The exhibit opened on June 2, and continues through June 18th on Fridays, Saturdays and Sundays. Hours of the exhibit are Fridays and Saturdays from 10:00 a.m. until 5:00 p.m., and on Sundays from 1:00 p.m. until 5:00 p.m. Admission is $15 per person.

No advance tickets are available this year. Tickets will be sold at the door of the Women’s Club using cash and checks only. The Women’s Club is located at 221 E. College Street in downtown Murfreesboro.

Along with the gowns will be photos of many of the brides when they originally wore it, as well as the story of the couple and their life together. The display will feature some old favorite dresses and some that will become new favorites.

“After hosting the Wedding Dress Exhibit for nine years,” said Jackie Jenkins of The Woman’s Club, “Oaklands Mansion determined it was in their best interest to no longer continue with the exhibit. The opportunity to host the exhibit was then brought to me as President of The Woman’s Club, and we now consider it to be the Club’s offering to the community.”

With the help of three other club members, Jenkins performed a feasibility study that was presented to the Woman’s Club Board in March of 2022. Upon approval, they began planning the Club’s Wedding Dresses Across Decades and Cultures Exhibit. The planning committee included Rebecca Cross and Jackie Jenkins as Co-Chairs, Donna Barrett, Juanita Greer, Sandra Hawkins, Linda Roberts, and Linda Tabor.

“We have dresses on loan from local women, Oaklands, and Middle Tennessee State University dating from the 1870’s to 2021,” noted Jenkins.  “Included are Chinese, Japanese, South Korean and Indian wedding dresses.”

James Manning (of Oaklands Mansion) and Mary Beth Nevills, who now works for Murfreesboro Parks and Recreation, have partnered with the Woman’s Club to help in the transition. Nevills was in charge of the exhibit for many years when she was working at Oaklands and was good enough to share her knowledge and expertise.

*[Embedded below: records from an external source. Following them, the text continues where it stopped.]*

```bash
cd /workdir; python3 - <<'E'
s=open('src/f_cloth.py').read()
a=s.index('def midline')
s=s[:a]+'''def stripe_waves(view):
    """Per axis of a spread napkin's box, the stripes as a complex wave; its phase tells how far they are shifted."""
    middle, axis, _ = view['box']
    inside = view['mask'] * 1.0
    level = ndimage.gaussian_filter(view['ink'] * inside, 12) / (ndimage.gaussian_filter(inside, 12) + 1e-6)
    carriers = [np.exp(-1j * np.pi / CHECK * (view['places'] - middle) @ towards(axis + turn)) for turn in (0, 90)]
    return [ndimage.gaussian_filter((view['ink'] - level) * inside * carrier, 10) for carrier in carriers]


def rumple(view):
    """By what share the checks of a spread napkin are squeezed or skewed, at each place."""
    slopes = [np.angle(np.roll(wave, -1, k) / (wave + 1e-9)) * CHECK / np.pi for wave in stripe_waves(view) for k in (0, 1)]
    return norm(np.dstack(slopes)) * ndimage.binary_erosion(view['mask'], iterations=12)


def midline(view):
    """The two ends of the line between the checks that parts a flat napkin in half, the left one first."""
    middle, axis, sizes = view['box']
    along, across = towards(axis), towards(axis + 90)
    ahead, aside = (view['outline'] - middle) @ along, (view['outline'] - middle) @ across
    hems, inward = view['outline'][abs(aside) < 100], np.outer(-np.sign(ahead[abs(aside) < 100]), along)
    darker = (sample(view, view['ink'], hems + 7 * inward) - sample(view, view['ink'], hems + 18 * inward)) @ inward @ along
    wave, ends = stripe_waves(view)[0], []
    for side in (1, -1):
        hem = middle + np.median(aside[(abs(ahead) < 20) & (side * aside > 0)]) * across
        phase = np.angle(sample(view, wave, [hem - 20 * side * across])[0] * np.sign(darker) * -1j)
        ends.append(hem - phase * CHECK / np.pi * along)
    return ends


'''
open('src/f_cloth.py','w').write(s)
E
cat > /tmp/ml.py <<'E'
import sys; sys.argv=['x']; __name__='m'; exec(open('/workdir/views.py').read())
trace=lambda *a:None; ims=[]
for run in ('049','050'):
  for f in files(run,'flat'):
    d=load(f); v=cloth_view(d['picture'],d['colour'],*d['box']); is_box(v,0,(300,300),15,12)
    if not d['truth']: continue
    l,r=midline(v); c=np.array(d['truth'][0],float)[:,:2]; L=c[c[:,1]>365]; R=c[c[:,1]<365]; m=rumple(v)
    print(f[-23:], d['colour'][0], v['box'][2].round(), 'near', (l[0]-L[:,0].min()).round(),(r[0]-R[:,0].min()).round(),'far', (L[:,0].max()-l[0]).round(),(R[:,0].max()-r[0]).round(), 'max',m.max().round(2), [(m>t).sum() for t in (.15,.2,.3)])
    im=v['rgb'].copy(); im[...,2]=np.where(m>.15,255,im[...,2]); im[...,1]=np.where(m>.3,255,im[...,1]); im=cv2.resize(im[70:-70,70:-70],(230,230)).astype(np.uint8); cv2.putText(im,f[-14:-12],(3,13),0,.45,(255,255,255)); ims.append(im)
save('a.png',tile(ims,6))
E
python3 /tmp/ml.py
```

“James loaned us dresses and other materials, as well as generously sharing Oaklands’ large media presence through joint press releases and mailings,” explained Jenkins.

Gowns come from Oakland Mansions’ curated collection that is under the care of Middle Tennessee State University’s (MTSU) Department of Human Services, as well as members of the community. Added to this year’s display will be unique attire that reflects the diverse cultures in the Rutherford County community.

Past displays have included the 2008 handmade gown of Demetria Kalodimos, which is an original design by Rosie Woodruff of Textile Fabrics in Nashville. This year, gowns include a cream brocade gown worn by Nemmie Jenkins Rucker when she wed Dr. J.J. Rucker on January 9, 1879, and the 2005 wedding dress worn by Amy Jenkins.

Jenkins’ dress was designed and sewn by a bridal shop owner in Raleigh, North Carolina. It is made of raw white silk that features a strapless fitted bodice and a waist encircled with pearls. The plunging V-shaped back is secured by tiny buttons covered in silk. The full skirt flows into a chapel-length train that converts into a double French bustle.  The long veil is edged with pearls and is secured by a tiara of rhinestones and pearls. The bride’s bouquet was of white peonies adorned with white silk streamers.

On loan from the Center for Chinese Music and Culture at Middle Tennessee State University is one of their traditional Chinese apparel. It is only one of four dresses from other cultures. In Chinese culture, the color red is a symbol of happiness and good luck. The groom would also wear red. It is the most symbolic color in the culture, especially in events such as weddings, the New Year and the Lantern Festival.  However, during the mid-20th century, this was not practiced. Only since the 1980s has the red wedding dress in Chinese culture become a tradition.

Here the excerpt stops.